В задней части машины спали Ламар и Оделл. Он слышал их дыхание – прерывистую рапсодию храпа. Иногда храп прерывался рыганием, временами братья пускали зловонные ветры (Оделл занимался этим, когда спал и когда бодрствовал, при этом он блаженно улыбался и говорил: «Оделл сьелал вонялку»). Присутствие братьев вызывало не только ужас, они потрясали своей убогостью и банальностью. Они были настолько незрелыми, алчными, необразованными и жестокими, что казалось, никакое сознание не препятствует громкому голосу их фрейдовского ид [4] . Ричард выглянул в окно – кругом простирались бесконечные люцерновые поля Оклахомы. Сидение в злополучном фургоне было наконец позади. Он подавил рыдание и посмотрел в небо, усеянное звездами.

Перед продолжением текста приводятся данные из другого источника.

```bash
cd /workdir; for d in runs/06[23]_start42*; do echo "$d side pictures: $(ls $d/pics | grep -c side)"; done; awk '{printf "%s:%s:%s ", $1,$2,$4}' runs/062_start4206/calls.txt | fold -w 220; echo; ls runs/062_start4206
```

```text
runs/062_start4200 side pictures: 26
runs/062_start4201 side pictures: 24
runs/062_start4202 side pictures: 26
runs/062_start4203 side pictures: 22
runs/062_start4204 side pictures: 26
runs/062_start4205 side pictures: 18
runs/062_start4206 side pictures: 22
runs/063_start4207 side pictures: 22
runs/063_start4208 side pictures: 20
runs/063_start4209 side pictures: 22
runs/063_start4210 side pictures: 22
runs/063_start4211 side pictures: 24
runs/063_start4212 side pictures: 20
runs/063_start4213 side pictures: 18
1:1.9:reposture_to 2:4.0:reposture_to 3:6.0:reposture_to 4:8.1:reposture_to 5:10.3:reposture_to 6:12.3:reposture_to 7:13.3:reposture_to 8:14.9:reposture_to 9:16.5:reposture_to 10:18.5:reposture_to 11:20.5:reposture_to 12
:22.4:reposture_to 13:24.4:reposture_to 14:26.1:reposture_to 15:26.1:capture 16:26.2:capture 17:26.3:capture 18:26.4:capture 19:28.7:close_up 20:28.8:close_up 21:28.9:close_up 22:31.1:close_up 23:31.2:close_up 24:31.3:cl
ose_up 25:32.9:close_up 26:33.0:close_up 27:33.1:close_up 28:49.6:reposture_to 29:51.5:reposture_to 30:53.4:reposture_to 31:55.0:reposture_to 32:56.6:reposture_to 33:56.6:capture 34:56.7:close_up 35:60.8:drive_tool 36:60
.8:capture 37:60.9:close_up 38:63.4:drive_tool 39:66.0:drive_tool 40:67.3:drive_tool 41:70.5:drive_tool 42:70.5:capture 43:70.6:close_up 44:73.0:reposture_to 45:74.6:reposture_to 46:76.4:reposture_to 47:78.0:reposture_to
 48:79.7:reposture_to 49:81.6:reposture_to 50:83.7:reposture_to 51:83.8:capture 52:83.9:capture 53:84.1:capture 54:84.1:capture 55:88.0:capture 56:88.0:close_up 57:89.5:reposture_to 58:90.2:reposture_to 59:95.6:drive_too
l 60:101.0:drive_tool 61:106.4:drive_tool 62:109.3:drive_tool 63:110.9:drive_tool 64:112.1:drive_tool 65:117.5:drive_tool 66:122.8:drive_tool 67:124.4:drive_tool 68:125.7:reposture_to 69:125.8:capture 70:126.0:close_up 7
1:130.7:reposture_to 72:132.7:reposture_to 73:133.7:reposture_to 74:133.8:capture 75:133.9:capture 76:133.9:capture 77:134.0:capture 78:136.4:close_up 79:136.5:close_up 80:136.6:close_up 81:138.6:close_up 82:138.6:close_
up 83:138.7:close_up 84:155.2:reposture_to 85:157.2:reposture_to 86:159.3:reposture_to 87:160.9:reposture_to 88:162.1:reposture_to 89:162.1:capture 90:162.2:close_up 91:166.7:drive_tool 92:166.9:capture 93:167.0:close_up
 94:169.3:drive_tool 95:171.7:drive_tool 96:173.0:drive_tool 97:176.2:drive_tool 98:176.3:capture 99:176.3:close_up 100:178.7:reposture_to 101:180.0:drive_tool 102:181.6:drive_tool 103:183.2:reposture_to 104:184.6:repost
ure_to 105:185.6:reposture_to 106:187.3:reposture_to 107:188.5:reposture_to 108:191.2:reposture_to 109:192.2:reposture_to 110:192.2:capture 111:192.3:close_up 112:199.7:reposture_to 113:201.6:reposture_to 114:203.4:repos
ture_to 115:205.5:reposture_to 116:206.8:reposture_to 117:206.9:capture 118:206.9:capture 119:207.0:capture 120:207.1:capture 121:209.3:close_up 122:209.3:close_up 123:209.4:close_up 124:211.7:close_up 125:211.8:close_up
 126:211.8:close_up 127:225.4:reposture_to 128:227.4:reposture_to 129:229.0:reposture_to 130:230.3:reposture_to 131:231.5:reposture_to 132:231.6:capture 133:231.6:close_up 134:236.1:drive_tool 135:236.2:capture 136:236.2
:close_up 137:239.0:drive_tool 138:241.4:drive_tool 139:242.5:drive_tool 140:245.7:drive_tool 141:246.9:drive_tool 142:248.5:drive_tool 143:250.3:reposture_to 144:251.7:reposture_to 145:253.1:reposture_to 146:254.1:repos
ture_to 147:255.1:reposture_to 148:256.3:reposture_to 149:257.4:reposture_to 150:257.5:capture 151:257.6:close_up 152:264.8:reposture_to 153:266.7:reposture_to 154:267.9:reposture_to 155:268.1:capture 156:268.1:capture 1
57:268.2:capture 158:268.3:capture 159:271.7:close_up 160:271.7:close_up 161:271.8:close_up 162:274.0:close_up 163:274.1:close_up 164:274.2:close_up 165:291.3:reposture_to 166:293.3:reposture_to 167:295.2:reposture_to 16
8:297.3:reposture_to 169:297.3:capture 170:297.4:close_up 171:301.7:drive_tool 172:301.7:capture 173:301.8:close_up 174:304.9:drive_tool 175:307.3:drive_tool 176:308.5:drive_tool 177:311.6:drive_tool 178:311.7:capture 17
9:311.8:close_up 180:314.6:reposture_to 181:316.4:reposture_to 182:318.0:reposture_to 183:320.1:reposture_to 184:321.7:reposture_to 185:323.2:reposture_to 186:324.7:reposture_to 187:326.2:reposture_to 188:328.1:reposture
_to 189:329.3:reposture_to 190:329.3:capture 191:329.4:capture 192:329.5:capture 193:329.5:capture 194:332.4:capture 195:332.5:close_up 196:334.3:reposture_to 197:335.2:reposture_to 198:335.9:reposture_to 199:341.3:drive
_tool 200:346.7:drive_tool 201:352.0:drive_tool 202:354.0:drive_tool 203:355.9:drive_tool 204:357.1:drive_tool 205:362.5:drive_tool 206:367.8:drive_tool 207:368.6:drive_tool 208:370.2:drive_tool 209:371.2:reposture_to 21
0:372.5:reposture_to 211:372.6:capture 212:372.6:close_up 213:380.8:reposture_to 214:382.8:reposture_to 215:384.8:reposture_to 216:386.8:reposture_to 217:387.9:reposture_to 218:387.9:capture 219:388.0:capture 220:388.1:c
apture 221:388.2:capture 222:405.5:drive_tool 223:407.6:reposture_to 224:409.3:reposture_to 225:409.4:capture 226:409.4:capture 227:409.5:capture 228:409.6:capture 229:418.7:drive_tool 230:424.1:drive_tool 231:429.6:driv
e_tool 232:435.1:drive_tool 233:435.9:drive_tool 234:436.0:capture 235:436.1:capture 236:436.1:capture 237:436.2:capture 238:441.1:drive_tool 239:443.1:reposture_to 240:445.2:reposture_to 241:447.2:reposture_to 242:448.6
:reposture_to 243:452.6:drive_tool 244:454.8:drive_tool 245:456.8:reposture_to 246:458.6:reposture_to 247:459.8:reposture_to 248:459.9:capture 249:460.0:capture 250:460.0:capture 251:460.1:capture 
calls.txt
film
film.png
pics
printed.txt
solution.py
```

Ричард думал: «Я смогу сделать это. Я могу свернуть с дороги, бросить машину и бежать прочь. Со временем меня найдут полицейские. Я все им объясню. Объясню все: я скажу, что ни в чем не виноват, что меня заставили бежать силой. Ведь так на самом деле и произошло. У меня просто не было выбора».
Но Ричард знал, что это пустые иллюзии. Он имел не больше возможности бежать от Ламара, чем в открытом столкновении положить его на землю лицом вниз и убить. Ламар был вездесущ. Он догонит его и сломает ему шею своими здоровенными руками, бесстрастно глядя на него лишенными всякого выражения зачаровывающими глазами, а когда Ричард будет умирать от удушья и позвонки проткнут его легкие, Ламар будет, смеясь, насиловать его. Именно так покинет Ричард этот мир, если вздумает бежать.
Естественно, он этого не сделает. Он нервничал, как только начинал просто думать о подобном исходе дела. Если бы Ламар знал, о чем он сейчас думает, то убил бы его за такие мысли. Ламар был сейчас всемогущим божеством, он требовал такого же послушания, как жестокий Бог Ветхого Завета.
Он снова выглянул в окно.
– Это было бы очень легко сделать, да, Ричард? – раздался сзади мягкий голос Ламара.
От неожиданности Ричард подпрыгнул на месте.
– Ты так быстро пугаешься, Ричард. – Ламар беззвучно рассмеялся. – Тебе было бы нелегко на это решиться, правда?
– На что, Ламар?
– Ты же знаешь. Надуть нас. Бросить. Сбежать. Да признайся же. Ты думал об этом, я знаю.
– У меня не настолько отважная натура.
– Да, я видел это с самого начала. Но я все изменю. Клянусь тебе в этом, Ричард. Ты держись меня. Я не смогу сделать тебя богатым и вряд ли сделаю тебя свободным, но я сделаю тебя мужчиной. Ты веришь мне?
– Да, сэр, – ответил Ричард.
– Перестань называть меня «сэр», мой мальчик. Я ведь не полицейский. Я твой друг, Ричард. Твой единственный настоящий друг. Ты веришь мне?
– Да, Ламар.
– Ты не любишь убийство, правда?
– Не люблю.
– Сынок, это означает только одно: ты воспитывался не в таком месте, где росли Ламар и Оделл. Там, где рос Ламар, надо каждый день драться, иначе у тебя отнимут все, что у тебя есть. Мне это не слишком нравится, я не настолько негодяй, чтобы получать от убийства удовольствие. Но мужчина должен делать то, что он должен делать, чтобы сохранить свою семью. Ты понимаешь меня?
– Да.
– Это хорошо. Это очень хорошо.
Нет, все было как раз очень плохо, потому что в свете фар показался почтовый ящик, стоящий на обочине шоссе и отражающийся в гудроновом покрытии дороги. За почтовым ящиком простиралось пшеничное поле, начинающее уже желтеть. На почтовом ящике было написано одно простое слово: Степфорд.